A new report from the Australia Institute paints a disturbing picture of the increasingly unequal division of wealth in our society. The report, Inequality on Steroids: The Distribution of Economic Growth in Australia, looks at how the benefits produced by economic growth have been distributed between the top 10 percent and the bottom 90 percent of income earners.
By combining data on changes in average national income per adult and changes in the share of national income going to the top 10 percent of earners, the report calculates how growth in national income has been distributed.
The report looks at five periods of economic expansion between 1950 and 2019, which generally begin and end with a recession or crisis of some kind: 1950-1960, 1961-1981, 1982-1990, 1991-2008 and 2009-2019.
In the 1950s, 96 percent of benefits from economic growth flowed to the bottom 90 percent of earners, but in subsequent decades this percentage steadily declined. In the 1960s and ’70s it fell to 84 percent, and in the ’80s it was down to 52 percent. In the 1990s and 2000s, there was a small increase to 64 percent, but overall, the trend of these periods was increasing inequality.
In the most recent period considered by the report, 2009-2019, this trend has been supercharged.
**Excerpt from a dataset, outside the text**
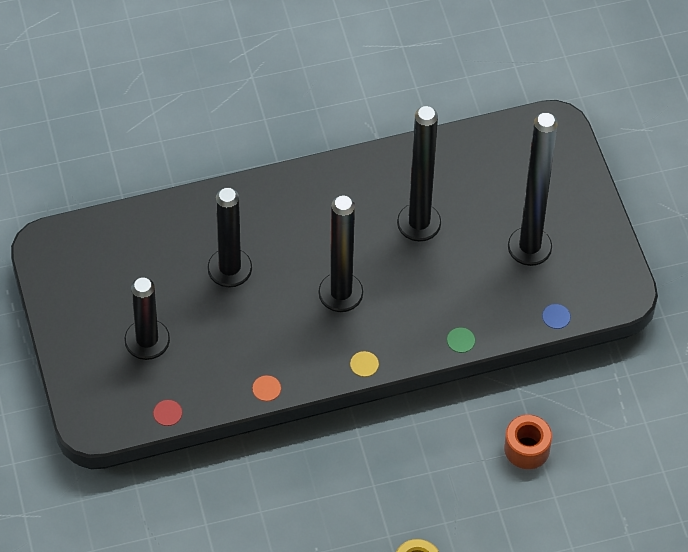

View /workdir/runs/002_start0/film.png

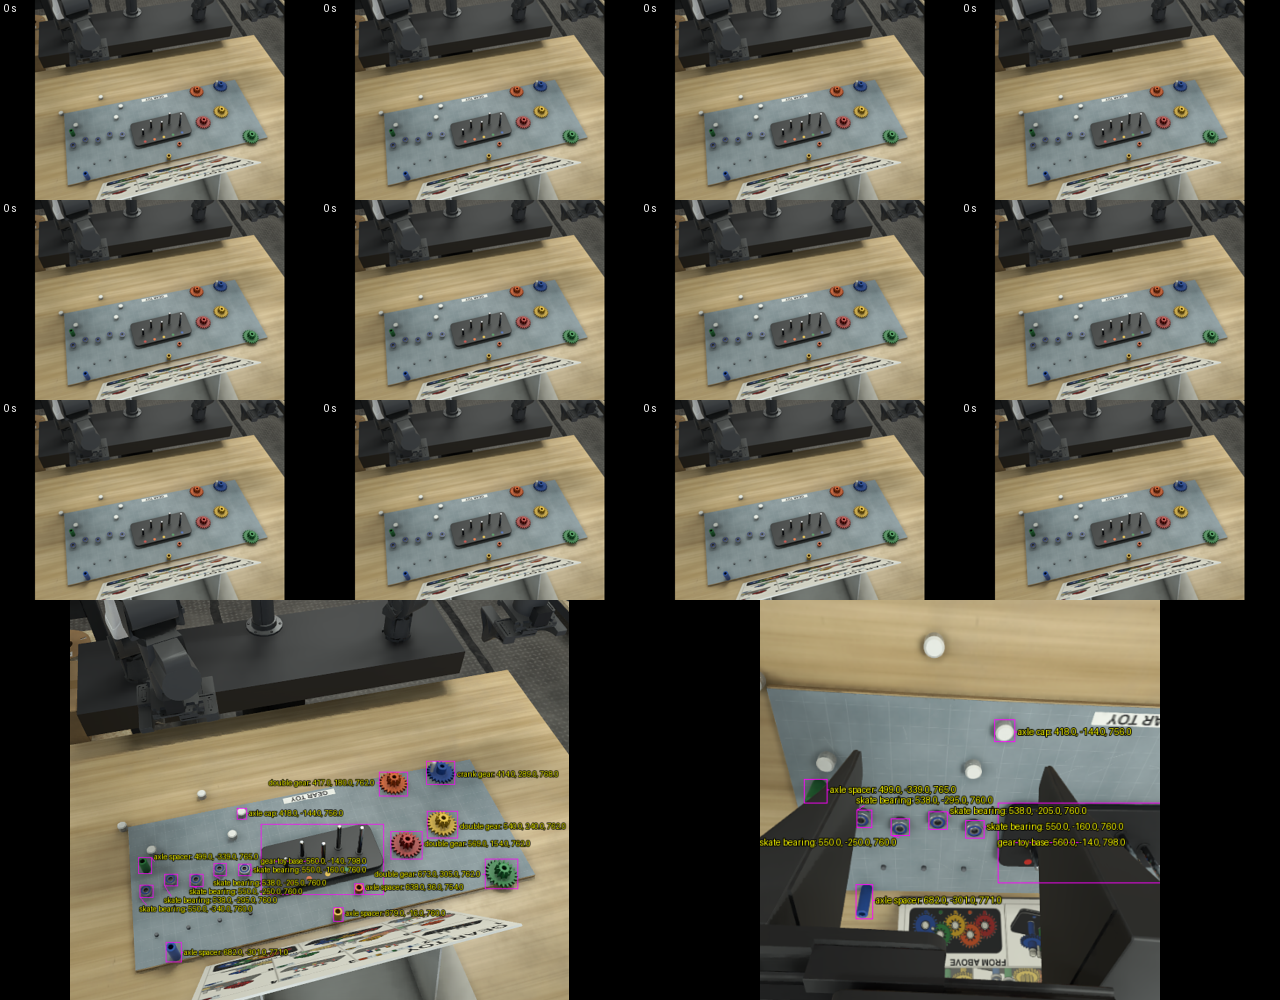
When looking at the distribution of benefits from economic growth in this period, which began with the Global Financial Crisis and ended with the onset of the COVID-19 pandemic, the numbers are shocking: only 7 percent of benefits went to the lowest 90 percent of earners, while the top 10 percent of earners received a staggering 93 percent.
The report also compares the distribution of benefits from economic growth in Australia to other developed countries. In this period, the 93 percent share received by Australia’s highest earners was far higher than in countries such as Canada, where top earners received 58 percent, the UK (72 percent), China (47 percent), and the US (63 percent).
The report blames this “inequality on steroids” on a “fairly weak expansion together with a significant redistribution of income towards the top tenth”, as well as deeper forces such as the weakening of unions and the oligopolistic nature of Australia’s business landscape.
What this data also shows is that it has made little to no difference to rising inequality whether Labor or the Coalition has been in power. Over the past 40 years, both have pursued the same neoliberal economic agenda to the benefit of the wealthiest few.
Though shocking, these statistics are not surprising. As the recent Survival of the Richest Oxfam International report showed, billionaires everywhere are only getting richer. Since 2020, the world’s richest 1 percent have grabbed nearly 63 percent of all new wealth created (around US$26 trillion). In Australia, combined billionaire wealth is up 61 percent since before the COVID-19 pandemic.